- Born: Diane Patricia Youdale 13 February 1970 (age 56) Billingham, Teesside, England
- Other name: Jet
- Occupations: Television personality Psychotherapist
- Known for: Gladiators (1992–96) Finders Keepers (1996) You Bet! (1996)
- Spouse(s): George Mayhew ​ ​(m. 1997, divorced)​ Zoe Gilbert ​ ​(m. 2023; div. 2025)​

= Diane Youdale =

English TV personality

Diane Jetstrong (born Diane Patricia Youdale; 13 February 1970) is an English television personality, who played Jet on the television series Gladiators.

==Career==
In 1990, Youdale played the She-Wolf in the Finnegan/Pinchuk Company, HTV and MCA Television Entertainment production, She-Wolf of London. The prosthetics required took four hours to apply and three hours to remove.

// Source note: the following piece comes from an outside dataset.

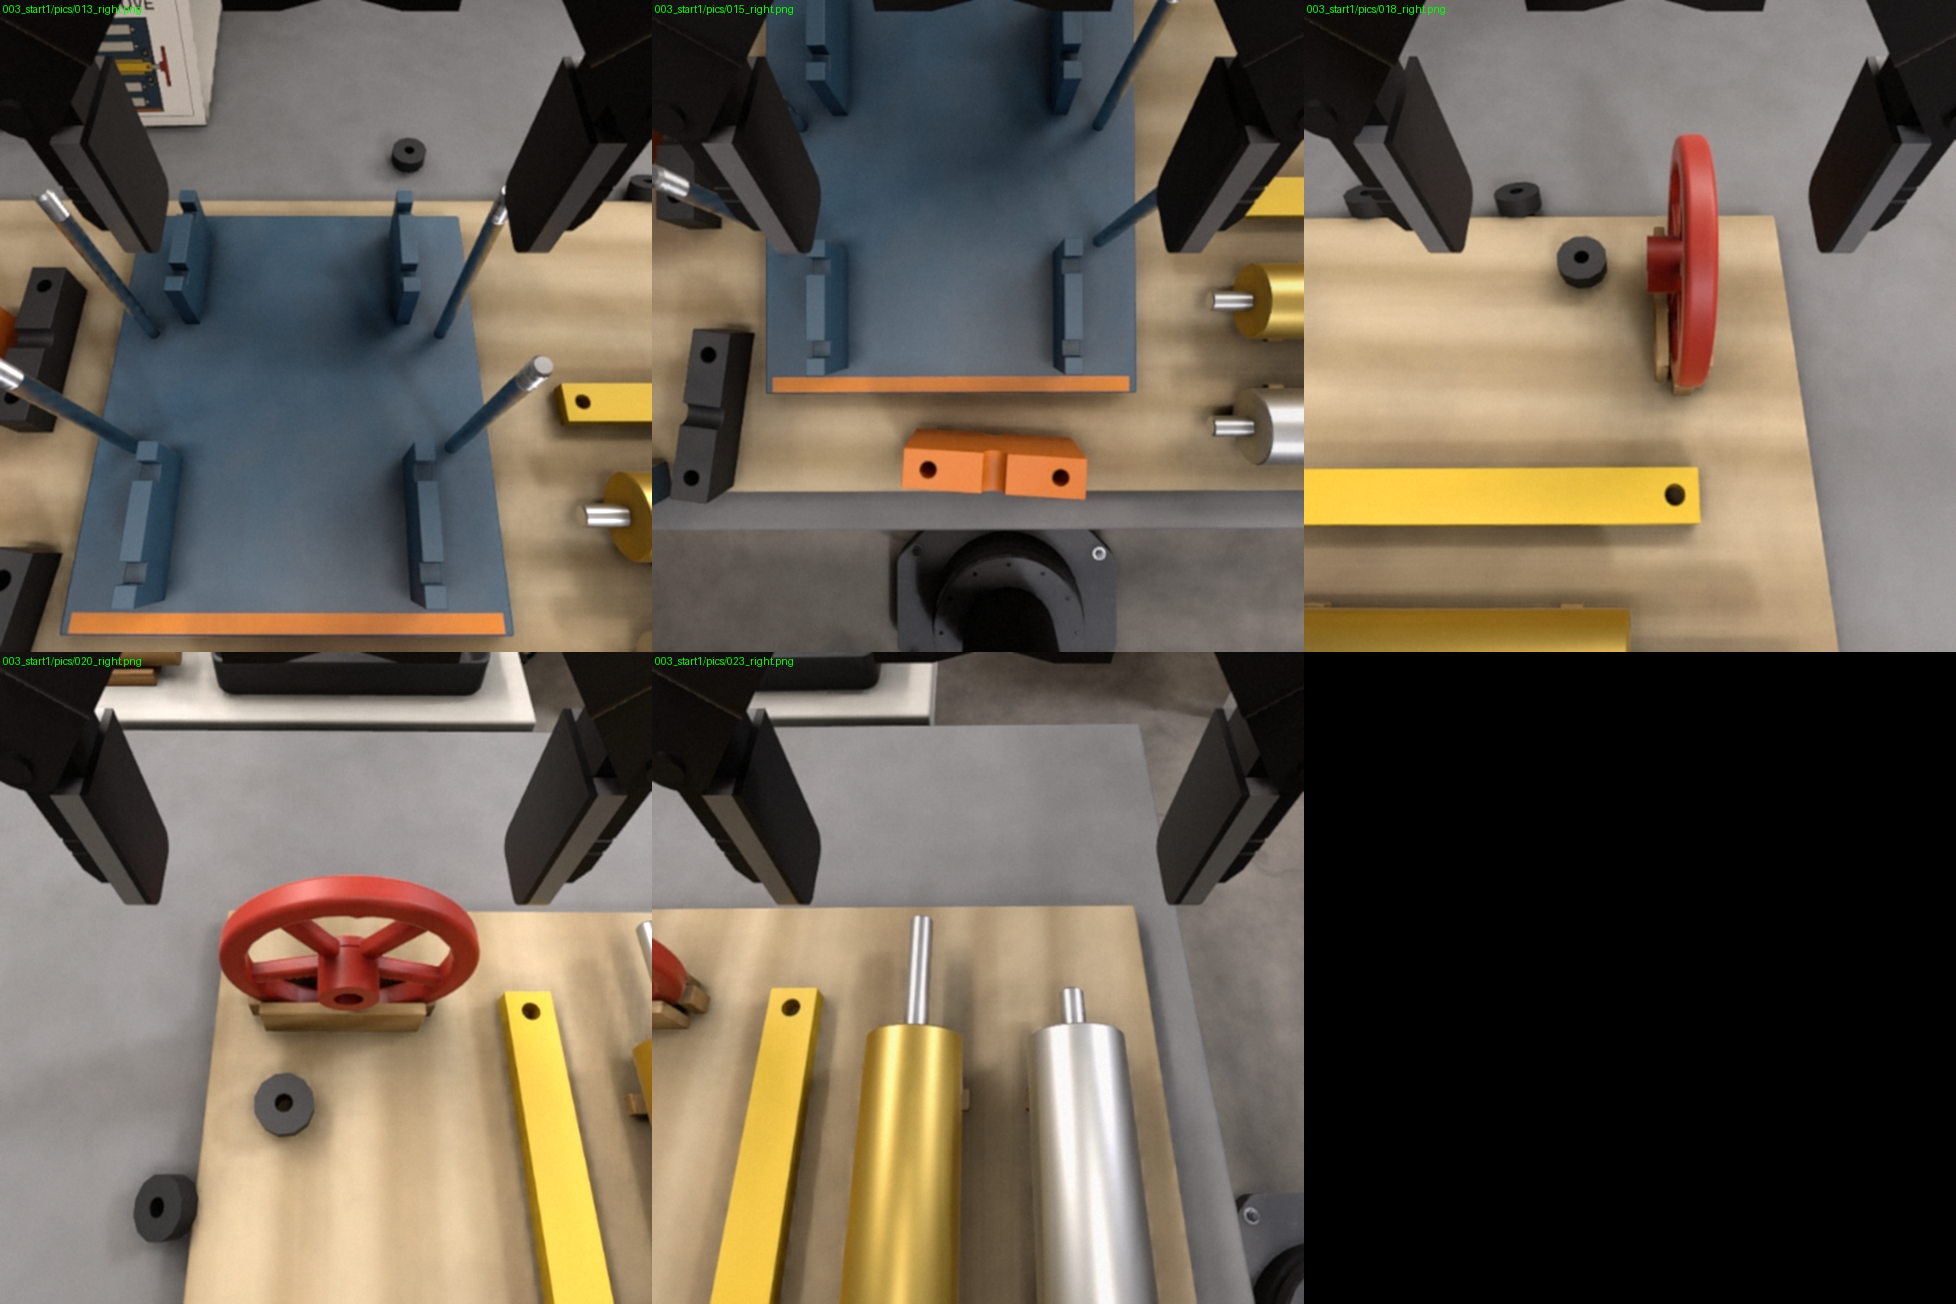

Youdale trained as a choreographer before joining Gladiators at the age of 22. In November 1994, she released her first single, "I Don't Know", a collaboration with ISM, which reached a peak of 100 on the UK Single Chart. An accompanying album, No Covers, released in the same year, failed to chart. She left the Gladiators in 1996 after sustaining a neck injury on the show. She later said that she did not want to risk a more serious injury. She then co-hosted the final original series of Finders Keepers with Neil Buchanan in 1996, and in the same year, was the hostess on You Bet!, with Darren Day.

Youdale later retrained as a psychotherapist. In 2008, it was announced that Sky was developing a revival of Gladiators. In an interview with Loaded magazine, Youdale said that "Sky reckon they're going to run it for three to four years so I've said to them why not wait until the last ever episode and then I make my comeback then?". She ended up as a reporter on the show, as well as co-hosting the Gladiators podcast.

Later in 2008, Youdale joined BBC Tees to co-present the weekday mid-morning show with Neil Green. She co-presented the programme from 22 September 2008 to 21 January 2011.

==Personal life==
Youdale was brought up in Billingham, County Durham. Her father was Jack Youdale, who was the BBC Tees astronomer for 30 years.

Youdale dated fellow Gladiator James Crossley (Hunter) for two years. She later married political lobbyist George Mayhew in 1997 and lived in the London area as she trained in psychotherapy. After separation and divorce, she spent her time between North East England and Surrey. In July 2023, she married Zoe Gilbert. The pair met in a supermarket, and discussed their life together whilst appearing on the Lorraine show. Diane announced their split in February 2025.

In February 2025, Diane announced in a sit-down interview with "People Are Deep" YouTube channel that she has legally changed her name by deed poll to "Diane Jetstrong".

Jetstrong is a supporter of Middlesbrough F.C.